8. Our struggle is not confined to the issues of land, wages and employment alone. As producers and workers, we have every right to secure a decent standard of living and an improved quality of life. But our children are still held in social and cultural bondage, they have to bear the burden of illiteracy and malnutrition, educational backwardness and all sorts of discrimination. We know that it is not possible to bring about any significant and durable improvement in our lives without changing the existing order based on exploitation and oppression of the working majority. And political power holds the key to any major socio-economic and cultural transformation. This is why the ruling classes and their state, all the old and new forces of domination are filled with horror when they see us rising and marching with the red flag.

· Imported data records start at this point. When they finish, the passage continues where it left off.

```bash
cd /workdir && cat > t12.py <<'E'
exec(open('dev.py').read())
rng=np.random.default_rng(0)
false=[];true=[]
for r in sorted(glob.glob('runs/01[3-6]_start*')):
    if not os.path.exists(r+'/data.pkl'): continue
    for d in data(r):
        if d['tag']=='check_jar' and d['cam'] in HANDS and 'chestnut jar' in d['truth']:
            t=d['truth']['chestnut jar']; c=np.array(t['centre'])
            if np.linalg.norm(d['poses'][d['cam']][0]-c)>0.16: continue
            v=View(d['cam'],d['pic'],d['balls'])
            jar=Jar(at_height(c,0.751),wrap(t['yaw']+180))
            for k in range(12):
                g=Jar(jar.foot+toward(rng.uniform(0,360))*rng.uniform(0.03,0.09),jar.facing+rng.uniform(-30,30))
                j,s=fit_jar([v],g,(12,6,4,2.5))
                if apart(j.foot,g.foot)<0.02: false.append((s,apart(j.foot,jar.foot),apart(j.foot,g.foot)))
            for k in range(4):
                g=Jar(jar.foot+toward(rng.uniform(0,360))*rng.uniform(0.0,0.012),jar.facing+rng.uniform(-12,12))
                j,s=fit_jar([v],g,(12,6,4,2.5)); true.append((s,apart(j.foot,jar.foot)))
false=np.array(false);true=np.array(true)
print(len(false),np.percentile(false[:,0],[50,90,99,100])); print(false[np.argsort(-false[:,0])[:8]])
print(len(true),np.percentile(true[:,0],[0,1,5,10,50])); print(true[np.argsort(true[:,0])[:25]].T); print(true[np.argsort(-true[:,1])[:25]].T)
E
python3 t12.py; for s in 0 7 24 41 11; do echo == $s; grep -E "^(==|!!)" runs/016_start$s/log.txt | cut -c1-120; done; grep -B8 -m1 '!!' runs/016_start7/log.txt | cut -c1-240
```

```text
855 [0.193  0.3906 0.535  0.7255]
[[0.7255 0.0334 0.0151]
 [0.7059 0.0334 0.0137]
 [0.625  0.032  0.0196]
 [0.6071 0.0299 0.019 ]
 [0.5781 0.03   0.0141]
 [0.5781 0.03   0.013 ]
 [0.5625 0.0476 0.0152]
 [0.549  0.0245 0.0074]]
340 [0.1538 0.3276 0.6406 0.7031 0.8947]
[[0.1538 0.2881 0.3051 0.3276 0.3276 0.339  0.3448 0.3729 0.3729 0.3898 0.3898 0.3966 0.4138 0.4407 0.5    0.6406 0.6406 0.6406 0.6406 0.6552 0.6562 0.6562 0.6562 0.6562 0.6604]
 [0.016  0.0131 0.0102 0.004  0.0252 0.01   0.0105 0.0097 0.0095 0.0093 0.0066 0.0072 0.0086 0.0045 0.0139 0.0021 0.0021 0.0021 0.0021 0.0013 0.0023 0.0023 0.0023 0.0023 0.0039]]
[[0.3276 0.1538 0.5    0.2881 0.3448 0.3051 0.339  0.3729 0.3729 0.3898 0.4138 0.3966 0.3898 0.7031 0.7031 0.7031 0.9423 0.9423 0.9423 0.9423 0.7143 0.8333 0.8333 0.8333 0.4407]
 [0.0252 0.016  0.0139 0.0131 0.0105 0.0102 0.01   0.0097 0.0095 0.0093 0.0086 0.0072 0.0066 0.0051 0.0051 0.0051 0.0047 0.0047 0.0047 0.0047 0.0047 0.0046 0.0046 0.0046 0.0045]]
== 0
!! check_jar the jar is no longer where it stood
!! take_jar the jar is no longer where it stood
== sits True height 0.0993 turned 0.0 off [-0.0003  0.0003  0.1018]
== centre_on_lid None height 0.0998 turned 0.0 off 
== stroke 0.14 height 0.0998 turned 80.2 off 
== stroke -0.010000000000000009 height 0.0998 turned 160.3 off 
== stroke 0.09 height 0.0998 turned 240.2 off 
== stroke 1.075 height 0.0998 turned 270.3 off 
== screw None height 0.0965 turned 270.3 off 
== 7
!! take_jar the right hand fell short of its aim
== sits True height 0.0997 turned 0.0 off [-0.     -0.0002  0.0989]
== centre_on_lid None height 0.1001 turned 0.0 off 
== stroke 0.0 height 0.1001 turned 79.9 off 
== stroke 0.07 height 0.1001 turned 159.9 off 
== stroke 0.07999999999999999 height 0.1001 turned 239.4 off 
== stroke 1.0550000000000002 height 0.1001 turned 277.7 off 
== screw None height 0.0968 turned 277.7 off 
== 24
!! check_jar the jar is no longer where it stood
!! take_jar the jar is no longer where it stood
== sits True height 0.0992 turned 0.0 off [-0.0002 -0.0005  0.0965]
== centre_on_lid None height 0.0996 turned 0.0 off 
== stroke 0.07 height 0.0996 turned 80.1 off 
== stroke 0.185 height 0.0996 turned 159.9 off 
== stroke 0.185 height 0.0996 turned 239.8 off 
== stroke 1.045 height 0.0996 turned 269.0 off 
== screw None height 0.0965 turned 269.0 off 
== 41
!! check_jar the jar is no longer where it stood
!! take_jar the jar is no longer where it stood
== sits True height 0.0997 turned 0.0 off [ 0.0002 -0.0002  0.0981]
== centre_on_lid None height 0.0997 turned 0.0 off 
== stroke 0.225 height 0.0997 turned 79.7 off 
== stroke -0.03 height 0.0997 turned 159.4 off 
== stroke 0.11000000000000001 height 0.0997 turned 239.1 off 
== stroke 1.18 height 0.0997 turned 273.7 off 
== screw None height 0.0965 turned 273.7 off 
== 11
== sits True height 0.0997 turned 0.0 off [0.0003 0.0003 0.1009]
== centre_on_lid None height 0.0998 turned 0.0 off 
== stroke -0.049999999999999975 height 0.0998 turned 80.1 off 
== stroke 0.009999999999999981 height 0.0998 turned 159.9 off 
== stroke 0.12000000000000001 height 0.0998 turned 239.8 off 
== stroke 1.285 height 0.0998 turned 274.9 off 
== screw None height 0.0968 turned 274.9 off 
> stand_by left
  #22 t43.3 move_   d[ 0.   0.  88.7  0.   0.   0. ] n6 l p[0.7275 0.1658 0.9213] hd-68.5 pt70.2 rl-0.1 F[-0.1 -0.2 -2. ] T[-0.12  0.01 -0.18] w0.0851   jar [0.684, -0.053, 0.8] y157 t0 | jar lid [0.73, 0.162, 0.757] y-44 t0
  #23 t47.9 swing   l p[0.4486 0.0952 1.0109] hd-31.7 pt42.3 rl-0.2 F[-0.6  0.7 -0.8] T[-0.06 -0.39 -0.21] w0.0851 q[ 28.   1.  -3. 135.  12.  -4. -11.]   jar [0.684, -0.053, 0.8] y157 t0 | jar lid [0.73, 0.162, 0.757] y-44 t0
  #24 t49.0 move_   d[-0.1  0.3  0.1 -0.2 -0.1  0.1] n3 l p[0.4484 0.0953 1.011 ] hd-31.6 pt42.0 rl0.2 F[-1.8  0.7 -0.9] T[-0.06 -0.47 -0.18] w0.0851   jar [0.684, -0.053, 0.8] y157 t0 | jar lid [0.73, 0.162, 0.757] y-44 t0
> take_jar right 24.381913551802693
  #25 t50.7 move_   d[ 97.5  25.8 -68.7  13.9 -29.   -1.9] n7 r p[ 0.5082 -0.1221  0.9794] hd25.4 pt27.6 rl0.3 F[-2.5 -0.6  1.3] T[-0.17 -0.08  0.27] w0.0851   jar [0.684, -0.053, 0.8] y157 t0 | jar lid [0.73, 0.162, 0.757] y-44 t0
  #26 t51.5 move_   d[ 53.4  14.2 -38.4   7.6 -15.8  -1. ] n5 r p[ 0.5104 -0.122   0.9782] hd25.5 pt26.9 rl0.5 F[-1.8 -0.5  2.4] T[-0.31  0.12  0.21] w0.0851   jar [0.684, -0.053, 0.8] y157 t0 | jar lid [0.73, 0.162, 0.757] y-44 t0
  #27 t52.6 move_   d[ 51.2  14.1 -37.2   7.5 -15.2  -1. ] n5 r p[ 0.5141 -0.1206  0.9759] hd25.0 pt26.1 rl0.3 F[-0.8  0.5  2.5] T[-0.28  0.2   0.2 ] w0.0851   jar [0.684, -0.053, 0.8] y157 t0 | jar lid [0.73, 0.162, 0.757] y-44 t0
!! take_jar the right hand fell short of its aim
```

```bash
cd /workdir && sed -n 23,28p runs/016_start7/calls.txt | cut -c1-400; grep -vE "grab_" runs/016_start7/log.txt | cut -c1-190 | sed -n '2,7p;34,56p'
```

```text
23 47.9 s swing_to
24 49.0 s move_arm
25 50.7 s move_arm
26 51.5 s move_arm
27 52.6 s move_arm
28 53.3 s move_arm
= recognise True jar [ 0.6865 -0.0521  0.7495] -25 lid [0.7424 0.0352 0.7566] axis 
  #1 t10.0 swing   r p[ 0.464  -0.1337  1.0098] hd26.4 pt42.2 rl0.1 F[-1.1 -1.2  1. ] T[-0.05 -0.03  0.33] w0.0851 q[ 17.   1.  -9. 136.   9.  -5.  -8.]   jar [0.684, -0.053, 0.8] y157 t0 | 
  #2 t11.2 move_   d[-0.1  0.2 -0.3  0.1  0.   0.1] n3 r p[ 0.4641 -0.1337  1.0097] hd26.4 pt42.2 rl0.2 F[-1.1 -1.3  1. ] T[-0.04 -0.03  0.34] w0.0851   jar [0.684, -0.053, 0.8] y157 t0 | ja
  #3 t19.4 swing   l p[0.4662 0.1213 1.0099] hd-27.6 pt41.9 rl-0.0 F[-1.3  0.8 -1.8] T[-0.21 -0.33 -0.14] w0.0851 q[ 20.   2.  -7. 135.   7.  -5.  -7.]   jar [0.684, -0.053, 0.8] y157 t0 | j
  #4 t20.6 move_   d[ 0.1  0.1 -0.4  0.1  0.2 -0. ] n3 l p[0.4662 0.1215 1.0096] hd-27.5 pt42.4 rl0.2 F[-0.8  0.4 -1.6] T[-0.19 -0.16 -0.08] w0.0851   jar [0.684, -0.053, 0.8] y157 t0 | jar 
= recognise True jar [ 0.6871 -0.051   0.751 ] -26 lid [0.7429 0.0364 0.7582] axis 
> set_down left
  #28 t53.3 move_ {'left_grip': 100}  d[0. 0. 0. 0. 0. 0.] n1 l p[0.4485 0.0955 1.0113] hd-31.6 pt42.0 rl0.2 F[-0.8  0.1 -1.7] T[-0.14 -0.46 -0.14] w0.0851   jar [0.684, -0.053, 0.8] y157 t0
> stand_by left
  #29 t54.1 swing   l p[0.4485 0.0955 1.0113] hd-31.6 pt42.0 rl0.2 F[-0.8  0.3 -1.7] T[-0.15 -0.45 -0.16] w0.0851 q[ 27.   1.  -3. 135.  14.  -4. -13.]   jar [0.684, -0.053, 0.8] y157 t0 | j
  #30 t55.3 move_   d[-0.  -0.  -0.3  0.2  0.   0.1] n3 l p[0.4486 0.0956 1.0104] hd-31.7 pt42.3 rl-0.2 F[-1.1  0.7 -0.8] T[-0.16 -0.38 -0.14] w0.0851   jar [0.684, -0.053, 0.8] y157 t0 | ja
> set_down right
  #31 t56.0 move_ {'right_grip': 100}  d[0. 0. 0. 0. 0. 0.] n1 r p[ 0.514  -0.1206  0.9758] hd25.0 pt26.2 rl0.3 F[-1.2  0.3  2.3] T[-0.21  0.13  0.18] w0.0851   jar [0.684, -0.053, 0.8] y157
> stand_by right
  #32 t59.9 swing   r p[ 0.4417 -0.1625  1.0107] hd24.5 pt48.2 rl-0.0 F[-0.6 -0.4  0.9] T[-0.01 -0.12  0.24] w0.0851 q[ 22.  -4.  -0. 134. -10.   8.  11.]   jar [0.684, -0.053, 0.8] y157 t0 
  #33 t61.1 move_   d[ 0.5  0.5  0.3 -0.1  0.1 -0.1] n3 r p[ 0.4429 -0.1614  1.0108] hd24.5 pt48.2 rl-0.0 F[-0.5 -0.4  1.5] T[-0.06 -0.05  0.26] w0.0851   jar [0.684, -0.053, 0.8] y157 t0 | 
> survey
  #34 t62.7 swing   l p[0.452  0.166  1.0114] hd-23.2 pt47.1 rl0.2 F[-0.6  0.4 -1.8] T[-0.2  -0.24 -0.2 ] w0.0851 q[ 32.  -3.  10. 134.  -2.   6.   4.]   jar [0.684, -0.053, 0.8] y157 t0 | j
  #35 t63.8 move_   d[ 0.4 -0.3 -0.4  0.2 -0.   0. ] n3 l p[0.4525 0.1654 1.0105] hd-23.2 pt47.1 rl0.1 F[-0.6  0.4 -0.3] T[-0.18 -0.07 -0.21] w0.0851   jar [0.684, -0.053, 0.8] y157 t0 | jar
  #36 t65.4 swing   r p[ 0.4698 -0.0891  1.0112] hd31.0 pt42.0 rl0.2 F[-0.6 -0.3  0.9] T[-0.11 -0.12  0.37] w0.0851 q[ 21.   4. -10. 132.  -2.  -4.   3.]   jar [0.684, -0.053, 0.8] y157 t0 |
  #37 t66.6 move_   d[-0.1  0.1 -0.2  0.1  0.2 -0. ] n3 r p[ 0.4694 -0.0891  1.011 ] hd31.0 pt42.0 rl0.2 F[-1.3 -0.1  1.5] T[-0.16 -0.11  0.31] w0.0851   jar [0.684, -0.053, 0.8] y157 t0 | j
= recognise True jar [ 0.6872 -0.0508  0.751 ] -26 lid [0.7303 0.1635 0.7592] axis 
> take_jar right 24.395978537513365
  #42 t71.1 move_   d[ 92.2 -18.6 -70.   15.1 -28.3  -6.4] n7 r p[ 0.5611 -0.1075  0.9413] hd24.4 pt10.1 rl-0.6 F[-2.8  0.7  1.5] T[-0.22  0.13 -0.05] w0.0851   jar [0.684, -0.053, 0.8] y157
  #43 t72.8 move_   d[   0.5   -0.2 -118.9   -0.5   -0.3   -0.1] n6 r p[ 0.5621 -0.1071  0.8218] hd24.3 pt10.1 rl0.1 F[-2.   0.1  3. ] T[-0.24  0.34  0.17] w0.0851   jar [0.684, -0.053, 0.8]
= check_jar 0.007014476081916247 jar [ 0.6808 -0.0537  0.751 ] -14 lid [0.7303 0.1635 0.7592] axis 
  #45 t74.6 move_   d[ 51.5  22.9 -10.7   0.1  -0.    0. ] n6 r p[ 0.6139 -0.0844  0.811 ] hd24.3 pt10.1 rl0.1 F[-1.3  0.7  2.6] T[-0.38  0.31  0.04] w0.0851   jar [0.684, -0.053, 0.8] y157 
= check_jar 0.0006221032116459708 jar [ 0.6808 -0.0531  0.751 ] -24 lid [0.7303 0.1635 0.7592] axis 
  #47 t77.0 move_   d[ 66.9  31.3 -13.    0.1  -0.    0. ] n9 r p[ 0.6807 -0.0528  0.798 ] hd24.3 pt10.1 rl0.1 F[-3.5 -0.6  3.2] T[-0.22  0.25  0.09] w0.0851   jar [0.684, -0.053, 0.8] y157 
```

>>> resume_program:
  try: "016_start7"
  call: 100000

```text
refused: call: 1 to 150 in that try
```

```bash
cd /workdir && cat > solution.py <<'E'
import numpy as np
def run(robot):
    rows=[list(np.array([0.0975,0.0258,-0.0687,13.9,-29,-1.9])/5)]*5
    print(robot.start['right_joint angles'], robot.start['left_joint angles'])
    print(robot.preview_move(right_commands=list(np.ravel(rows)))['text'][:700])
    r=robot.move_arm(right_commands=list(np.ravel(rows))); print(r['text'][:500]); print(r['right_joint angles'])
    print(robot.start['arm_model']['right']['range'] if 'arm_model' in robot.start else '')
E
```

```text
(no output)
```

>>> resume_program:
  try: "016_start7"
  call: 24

9. We are confident of victory in this protracted war because we know our strength. We are the largest contingent of the Indian working class. And we are a growing army: the proportion of landless households to total rural households increased from 35 per cent in 1987 to 41 per cent in 2000. We are not alone, we encompass and have close ties with the vast majority of toilers and so-called weaker sections of society – dalits and other oppressed backward castes, adivasis, women, national and religious minorities – whose multiple movements together are contributing to a mighty awakening and assertion of the Indian people for democracy, development, social justice and genuine independence. Together with the industrial workers and the labouring peasantry we constitute a formidable force, the biggest and strongest bulwark for freedom, democracy and people’s unity.
10. We are the inheritors of a glorious legacy of heroic peasant rebellions and militant people’s struggles. Our predecessors have shed their precious blood to free this country from the yoke of British colonialism and thousands of our brothers and sisters are still waging valiant struggles for a better tomorrow, for a real people’s democracy and socialism. We have to build on this great heritage to chart a new course of advance. In the course of our fight for land and liberty, dignity and democracy, we have been putting up a bold resistance to imperialist domination and the forces of feudal reaction and communal fascist violence. Now we have reached a stage where we must be able to make our presence felt as a class, not just at the grassroots and in the rural society, but on the national plane and in the country as a whole. Under the leadership of the Communist Party, the revolutionary party of the proletariat and in close solidarity with the toiling, struggling millions, we shall eradicate feudalism, and defeat the emerging reactionary kulak power to march ahead to a new India, a people’s democratic India, a socialist India.